5- Par ailleurs, nous voulons tenir compte de la nouvelle nature de l’interface ville-port, à la fois fragmentée, déconcentrée et multiscalaire, qui complique beaucoup les relations entre la ville et le port, pris dans des enjeux qui dépassent le cadre local et régional. L’analyse de la proximité euclidienne à l’interface ville-port ne suffit donc plus.

Nous pensons que l’analyse de certaines proximités relationnelles (Hall et Jacobs 2010) entre la ville et le port peut être un outil d’analyse pour construire une nouvelle symbiose territoriale

profitable. Nous intégrons donc les proximités relationnelles comme méta-concept dans notre cadre théorique.

6- Enfin, lorsque l’on réfléchit sur un territoire, la maîtrise de l’espace-temps est une évidence. Il s’agit d’une préoccupation ancienne en géographie. Avec les processus territoriaux actuels, cette dialectique traditionnelle se trouve renouvelée. Or, l’écologie politique étant très attentive à l’équité spatiale, la volonté de maîtriser l’espace-temps est au cœur de cette approche intellectuelle. Elle peut être le moyen de conjuguer les préoccupations portuaires (maîtrise du temps) et les préoccupations urbaines (maîtrise de l’espace) dans le contexte présent (Sheppard 2002 ; Hesse 2010 ; Woudsma 2012). Nous pensons que la positionnalité du territoire peut nous servir de méta-concept dans la mesure où Sheppard (2002) y voit le moyen de localiser les activités économiques de façon adéquate à la fois pour l’entreprise et pour le territoire. Ainsi, sans le dire dans ces termes, Sheppard recherche le moyen de concilier les perspectives entrepreneuriale et sociétale pour construire un territoire à la fois compétitif économiquement et préservé d’un point de vue socio-écologique. La positionnalité du territoire suppose donc l’adoption de critères à la fois liés aux flux économiques (le temps) et au territoire (l’espace) pour une bonne maîtrise de l’espace-temps. Reposant sur une perspective mixte conciliant les différents enjeux éco-socio-écologiques, ce concept nous semble particulièrement pertinent à transposer dans les relations ville-port. Hesse (2008 ; 2010) et Woudsma (2012) ont ébauché une telle démarche mais celle-ci reste largement à théoriser dans les relations ville-port.

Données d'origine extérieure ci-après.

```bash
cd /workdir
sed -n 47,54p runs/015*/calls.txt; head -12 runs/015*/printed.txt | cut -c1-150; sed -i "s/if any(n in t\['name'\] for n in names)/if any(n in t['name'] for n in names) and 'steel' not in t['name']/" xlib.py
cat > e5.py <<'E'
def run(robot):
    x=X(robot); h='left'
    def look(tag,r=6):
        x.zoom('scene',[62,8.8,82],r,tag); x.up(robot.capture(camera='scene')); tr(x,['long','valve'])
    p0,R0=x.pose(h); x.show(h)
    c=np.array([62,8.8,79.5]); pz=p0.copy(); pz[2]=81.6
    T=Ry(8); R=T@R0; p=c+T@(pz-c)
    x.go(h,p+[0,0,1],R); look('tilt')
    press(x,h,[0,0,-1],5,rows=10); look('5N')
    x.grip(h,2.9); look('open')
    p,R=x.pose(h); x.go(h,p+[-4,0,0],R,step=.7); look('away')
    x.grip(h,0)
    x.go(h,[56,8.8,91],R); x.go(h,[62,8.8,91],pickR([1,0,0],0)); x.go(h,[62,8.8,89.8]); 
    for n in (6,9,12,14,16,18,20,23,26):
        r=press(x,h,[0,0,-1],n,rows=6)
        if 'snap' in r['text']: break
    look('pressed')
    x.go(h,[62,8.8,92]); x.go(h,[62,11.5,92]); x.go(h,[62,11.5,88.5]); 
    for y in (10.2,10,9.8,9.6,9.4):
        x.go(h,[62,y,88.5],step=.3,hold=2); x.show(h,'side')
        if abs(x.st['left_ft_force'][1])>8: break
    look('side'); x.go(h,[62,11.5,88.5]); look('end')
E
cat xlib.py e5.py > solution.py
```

Ainsi, l’attention portée à la positionnalité du territoire est un gage de réduction de la vulnérabilité territoriale et d’adéquation entre les intérêts des différents acteurs. Elle permet de construire une gouvernance territoriale collaborative mutuellement profitable.

Nous adopterons donc une démarche d’écologie territoriale, soutenue par les méta-concepts de positionnalité et de proximités relationnelles.

Le nouveau paradigme Homme/Nature de l’écologie politique peut renouveler considérablement les études portuaires et ses approches théoriques. La théorie des systèmes

socio-écologiques, pour sa part, offre un nouveau cadre intéressant, applicable aux relations ville-port.